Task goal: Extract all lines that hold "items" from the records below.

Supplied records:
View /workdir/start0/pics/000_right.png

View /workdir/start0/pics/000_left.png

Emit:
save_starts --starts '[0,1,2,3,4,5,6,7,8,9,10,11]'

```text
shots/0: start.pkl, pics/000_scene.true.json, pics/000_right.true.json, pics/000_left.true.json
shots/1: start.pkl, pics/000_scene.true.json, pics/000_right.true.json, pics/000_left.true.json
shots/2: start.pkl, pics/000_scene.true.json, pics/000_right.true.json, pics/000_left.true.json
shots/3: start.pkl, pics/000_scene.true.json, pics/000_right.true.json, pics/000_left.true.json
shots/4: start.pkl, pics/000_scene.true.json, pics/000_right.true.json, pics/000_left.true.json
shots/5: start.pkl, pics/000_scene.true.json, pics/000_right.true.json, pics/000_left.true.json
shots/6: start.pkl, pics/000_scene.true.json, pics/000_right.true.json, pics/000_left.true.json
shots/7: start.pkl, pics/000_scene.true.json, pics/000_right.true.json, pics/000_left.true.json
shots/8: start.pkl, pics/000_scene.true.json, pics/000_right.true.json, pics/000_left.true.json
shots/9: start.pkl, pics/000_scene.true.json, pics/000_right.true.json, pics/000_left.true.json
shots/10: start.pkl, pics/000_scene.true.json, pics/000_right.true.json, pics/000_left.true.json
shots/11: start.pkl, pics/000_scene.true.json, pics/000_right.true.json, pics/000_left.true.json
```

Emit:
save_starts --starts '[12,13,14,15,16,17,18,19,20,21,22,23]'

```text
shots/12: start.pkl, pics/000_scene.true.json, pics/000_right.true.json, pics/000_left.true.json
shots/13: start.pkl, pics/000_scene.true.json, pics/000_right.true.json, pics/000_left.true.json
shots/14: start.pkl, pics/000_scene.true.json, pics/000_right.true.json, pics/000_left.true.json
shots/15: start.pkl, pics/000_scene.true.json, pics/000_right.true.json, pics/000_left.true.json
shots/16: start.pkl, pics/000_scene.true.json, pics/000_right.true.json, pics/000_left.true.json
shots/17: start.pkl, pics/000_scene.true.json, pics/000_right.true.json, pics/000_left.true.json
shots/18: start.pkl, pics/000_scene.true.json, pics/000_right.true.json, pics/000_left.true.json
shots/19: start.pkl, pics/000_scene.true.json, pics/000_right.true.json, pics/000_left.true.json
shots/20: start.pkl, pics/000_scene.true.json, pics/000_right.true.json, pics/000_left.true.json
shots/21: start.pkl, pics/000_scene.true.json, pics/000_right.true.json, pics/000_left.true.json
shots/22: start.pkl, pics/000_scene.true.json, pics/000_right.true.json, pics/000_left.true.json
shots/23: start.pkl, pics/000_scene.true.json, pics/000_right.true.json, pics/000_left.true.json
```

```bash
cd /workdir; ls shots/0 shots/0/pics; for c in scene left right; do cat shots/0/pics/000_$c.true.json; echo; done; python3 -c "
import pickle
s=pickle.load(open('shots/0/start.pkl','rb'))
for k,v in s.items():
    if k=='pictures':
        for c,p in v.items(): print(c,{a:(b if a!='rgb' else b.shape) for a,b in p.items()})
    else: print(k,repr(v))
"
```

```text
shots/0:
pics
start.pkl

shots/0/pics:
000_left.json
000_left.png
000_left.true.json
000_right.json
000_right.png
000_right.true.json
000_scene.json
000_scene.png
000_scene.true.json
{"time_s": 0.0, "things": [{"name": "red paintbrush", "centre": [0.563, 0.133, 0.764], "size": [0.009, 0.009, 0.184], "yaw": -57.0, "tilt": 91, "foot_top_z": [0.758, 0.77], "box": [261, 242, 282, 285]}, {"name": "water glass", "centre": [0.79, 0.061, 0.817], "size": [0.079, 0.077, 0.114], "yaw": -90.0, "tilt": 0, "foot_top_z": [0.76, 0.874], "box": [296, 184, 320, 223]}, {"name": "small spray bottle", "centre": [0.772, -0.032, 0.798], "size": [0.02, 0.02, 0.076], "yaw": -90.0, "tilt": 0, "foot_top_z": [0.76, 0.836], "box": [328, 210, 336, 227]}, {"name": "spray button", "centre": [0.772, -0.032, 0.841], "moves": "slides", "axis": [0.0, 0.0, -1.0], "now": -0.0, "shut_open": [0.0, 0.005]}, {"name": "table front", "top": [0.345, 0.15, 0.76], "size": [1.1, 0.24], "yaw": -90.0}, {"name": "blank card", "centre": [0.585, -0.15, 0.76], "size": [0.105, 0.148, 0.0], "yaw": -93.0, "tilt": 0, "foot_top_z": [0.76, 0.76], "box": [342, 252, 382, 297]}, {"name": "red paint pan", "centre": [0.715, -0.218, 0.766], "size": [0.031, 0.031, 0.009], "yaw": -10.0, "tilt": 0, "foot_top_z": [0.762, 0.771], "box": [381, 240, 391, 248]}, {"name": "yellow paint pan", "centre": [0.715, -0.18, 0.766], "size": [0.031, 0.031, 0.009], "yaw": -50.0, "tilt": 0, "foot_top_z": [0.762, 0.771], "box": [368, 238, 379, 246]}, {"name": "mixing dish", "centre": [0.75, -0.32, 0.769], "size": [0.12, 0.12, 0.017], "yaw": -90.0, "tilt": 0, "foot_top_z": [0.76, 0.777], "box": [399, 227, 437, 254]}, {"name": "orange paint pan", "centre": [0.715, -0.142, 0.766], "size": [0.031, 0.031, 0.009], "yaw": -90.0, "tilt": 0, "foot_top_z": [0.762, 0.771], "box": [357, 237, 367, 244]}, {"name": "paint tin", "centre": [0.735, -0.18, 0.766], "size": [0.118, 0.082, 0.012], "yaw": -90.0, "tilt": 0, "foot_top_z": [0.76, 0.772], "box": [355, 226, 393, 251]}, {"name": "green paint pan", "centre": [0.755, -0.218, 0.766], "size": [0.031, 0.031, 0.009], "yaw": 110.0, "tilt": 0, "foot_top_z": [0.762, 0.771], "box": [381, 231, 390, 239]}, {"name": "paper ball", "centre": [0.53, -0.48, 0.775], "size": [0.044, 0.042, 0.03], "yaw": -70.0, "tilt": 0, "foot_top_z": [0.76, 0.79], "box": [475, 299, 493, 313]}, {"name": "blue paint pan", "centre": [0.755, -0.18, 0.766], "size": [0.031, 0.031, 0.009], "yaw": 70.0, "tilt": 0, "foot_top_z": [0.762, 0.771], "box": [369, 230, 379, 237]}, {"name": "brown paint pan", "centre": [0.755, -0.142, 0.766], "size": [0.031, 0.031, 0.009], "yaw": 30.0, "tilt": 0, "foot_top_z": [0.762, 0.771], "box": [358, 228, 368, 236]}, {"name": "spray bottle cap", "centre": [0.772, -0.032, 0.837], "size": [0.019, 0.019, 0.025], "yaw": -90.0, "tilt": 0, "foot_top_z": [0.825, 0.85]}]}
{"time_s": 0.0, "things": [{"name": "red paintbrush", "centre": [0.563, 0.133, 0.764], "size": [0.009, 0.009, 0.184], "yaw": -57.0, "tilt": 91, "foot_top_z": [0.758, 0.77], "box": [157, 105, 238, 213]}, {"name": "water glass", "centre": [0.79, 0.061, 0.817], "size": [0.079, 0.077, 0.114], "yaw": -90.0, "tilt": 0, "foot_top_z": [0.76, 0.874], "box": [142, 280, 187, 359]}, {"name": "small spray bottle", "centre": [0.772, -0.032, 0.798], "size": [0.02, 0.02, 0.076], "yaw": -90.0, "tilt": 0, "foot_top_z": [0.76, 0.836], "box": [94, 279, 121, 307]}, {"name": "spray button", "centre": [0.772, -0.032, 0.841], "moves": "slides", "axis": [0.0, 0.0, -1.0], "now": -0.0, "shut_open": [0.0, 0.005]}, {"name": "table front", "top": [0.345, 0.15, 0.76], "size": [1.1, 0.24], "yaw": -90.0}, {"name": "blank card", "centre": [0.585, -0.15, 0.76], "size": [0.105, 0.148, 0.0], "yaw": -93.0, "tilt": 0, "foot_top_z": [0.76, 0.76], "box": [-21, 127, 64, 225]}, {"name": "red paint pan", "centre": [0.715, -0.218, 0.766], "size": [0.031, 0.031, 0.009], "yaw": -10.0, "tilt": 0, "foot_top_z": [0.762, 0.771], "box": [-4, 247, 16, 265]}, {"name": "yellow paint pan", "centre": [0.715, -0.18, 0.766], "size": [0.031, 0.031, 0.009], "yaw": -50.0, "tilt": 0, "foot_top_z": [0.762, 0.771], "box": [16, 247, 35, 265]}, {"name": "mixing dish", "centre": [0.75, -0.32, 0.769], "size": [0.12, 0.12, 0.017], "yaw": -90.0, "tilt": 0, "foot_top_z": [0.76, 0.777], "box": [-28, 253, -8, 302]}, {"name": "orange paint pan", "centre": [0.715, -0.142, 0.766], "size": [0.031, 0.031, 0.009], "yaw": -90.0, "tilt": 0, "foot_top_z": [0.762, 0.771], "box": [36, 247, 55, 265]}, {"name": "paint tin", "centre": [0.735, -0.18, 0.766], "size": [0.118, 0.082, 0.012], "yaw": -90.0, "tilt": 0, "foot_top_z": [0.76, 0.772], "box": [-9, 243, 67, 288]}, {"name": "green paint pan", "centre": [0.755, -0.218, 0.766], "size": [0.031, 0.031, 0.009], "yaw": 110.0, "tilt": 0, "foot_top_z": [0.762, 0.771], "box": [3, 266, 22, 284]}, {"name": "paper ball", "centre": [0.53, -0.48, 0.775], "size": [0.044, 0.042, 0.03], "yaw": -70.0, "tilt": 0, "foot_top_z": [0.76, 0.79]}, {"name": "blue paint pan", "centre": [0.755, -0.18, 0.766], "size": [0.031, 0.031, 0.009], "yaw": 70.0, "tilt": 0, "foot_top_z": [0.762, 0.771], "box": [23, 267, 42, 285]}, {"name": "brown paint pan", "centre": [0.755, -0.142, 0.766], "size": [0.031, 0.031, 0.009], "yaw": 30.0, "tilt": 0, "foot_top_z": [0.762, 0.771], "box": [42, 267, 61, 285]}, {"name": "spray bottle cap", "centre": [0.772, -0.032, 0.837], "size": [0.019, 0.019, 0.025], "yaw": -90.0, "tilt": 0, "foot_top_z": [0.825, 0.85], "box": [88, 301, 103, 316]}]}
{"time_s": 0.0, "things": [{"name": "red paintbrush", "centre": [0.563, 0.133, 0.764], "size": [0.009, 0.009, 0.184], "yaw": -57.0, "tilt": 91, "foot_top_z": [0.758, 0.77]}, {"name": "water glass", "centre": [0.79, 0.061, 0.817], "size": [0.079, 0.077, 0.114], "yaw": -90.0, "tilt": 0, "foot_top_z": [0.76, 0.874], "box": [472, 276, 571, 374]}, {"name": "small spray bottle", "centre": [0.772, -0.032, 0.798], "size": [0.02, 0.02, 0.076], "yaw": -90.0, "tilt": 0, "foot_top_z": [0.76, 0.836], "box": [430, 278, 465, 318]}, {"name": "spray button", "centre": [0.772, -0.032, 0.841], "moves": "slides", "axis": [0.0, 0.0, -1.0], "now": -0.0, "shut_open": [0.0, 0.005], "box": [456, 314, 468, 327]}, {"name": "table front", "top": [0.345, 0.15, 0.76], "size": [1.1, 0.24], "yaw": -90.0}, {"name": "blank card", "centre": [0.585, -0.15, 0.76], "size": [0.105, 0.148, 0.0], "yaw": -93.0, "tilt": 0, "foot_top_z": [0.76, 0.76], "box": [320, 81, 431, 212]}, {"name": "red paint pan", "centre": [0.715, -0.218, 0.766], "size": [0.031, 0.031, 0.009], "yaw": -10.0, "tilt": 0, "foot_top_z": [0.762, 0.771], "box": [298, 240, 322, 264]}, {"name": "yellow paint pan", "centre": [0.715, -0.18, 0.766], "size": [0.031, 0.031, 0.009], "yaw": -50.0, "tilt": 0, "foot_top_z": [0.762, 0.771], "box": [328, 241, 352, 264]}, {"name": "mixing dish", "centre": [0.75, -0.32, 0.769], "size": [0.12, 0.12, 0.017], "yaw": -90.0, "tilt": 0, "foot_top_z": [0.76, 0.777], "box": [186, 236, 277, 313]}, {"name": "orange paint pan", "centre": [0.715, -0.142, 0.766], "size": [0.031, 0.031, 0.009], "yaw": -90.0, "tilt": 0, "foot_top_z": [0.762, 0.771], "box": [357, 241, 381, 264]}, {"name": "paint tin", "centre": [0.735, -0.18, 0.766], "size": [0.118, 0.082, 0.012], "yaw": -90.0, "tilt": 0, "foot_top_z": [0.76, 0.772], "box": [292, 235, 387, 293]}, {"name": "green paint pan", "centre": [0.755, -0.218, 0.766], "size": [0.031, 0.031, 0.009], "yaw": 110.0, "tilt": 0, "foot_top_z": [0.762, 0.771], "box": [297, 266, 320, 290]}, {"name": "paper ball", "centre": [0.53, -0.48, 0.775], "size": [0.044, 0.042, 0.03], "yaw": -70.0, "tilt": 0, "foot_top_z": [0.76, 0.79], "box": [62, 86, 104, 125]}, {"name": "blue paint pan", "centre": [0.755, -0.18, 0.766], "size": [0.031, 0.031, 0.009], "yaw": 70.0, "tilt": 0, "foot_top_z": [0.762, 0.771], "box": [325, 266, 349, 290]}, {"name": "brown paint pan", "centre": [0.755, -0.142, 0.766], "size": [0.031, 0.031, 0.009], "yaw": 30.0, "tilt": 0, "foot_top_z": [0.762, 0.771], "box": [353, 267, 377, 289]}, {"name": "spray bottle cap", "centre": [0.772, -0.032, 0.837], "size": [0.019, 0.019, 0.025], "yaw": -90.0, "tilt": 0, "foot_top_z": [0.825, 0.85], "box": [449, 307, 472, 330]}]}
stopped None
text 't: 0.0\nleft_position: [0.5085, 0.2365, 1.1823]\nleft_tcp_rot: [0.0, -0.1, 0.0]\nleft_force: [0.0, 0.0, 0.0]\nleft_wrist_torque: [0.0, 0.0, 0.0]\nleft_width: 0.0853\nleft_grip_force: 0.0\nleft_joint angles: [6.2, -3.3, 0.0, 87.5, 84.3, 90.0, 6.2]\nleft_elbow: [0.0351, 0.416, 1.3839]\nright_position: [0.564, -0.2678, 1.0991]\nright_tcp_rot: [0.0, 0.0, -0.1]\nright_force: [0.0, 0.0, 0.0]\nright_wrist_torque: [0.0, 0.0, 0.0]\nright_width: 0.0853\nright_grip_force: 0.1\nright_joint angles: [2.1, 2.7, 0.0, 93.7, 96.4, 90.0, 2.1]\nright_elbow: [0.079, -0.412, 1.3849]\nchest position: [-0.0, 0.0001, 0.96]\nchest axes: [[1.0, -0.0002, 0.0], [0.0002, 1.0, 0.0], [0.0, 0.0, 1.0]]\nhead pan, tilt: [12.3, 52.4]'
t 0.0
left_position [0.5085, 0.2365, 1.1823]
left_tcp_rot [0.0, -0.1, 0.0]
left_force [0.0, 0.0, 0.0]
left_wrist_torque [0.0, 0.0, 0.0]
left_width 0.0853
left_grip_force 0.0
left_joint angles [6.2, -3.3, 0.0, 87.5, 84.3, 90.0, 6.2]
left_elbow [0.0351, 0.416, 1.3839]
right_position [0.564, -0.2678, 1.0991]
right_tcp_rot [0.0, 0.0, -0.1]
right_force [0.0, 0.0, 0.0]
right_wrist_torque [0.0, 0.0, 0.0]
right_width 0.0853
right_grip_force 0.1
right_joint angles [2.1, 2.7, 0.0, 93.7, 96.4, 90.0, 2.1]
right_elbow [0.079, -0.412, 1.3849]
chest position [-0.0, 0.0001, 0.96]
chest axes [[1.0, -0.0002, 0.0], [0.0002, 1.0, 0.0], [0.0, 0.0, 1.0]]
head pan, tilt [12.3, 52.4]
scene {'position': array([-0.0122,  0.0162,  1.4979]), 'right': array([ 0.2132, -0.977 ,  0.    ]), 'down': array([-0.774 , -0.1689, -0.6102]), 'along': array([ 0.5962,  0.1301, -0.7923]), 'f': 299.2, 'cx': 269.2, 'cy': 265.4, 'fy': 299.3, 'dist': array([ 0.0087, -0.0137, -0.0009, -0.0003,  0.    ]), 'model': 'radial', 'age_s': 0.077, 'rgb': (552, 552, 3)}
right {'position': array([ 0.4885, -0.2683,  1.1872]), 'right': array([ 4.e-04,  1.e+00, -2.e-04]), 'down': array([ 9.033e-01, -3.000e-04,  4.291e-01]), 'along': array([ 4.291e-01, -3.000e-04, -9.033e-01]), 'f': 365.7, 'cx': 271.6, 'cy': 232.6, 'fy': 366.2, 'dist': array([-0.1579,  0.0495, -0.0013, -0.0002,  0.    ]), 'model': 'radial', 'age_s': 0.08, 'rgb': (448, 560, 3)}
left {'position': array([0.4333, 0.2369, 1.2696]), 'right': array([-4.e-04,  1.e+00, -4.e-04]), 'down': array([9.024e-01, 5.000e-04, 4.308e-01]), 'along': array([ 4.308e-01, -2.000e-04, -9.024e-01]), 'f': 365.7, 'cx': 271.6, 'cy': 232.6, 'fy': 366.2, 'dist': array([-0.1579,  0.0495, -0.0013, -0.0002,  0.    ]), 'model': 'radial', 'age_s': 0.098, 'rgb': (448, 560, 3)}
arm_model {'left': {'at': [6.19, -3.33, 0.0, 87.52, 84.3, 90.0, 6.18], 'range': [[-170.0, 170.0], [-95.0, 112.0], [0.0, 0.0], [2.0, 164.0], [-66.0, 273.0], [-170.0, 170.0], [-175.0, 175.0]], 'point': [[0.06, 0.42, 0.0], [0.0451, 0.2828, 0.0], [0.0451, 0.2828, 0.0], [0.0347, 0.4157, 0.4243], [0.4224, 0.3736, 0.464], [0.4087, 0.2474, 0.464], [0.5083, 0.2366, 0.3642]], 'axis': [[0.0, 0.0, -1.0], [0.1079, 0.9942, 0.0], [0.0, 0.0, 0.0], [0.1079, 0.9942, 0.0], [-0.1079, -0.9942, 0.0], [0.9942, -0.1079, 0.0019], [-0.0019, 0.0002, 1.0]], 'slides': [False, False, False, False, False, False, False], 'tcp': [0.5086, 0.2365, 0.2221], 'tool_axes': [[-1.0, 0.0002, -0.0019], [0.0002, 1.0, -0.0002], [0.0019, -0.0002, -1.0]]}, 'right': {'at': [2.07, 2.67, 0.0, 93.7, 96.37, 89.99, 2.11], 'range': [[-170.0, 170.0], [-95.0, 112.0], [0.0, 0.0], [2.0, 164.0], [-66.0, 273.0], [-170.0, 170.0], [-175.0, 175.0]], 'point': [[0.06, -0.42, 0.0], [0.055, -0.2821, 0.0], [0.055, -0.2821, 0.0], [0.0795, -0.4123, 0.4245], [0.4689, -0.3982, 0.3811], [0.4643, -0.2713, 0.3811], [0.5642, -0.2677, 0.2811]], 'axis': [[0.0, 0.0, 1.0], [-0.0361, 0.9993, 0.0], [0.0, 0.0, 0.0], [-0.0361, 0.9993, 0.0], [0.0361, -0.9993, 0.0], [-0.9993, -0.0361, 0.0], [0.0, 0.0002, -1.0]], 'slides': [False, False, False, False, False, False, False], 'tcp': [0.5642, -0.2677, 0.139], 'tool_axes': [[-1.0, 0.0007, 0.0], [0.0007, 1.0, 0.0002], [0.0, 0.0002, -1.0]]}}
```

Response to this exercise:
for k,v in s.items():
        for c,p in v.items(): print(c,{a:(b if a!='rgb' else b.shape) for a,b in p.items()})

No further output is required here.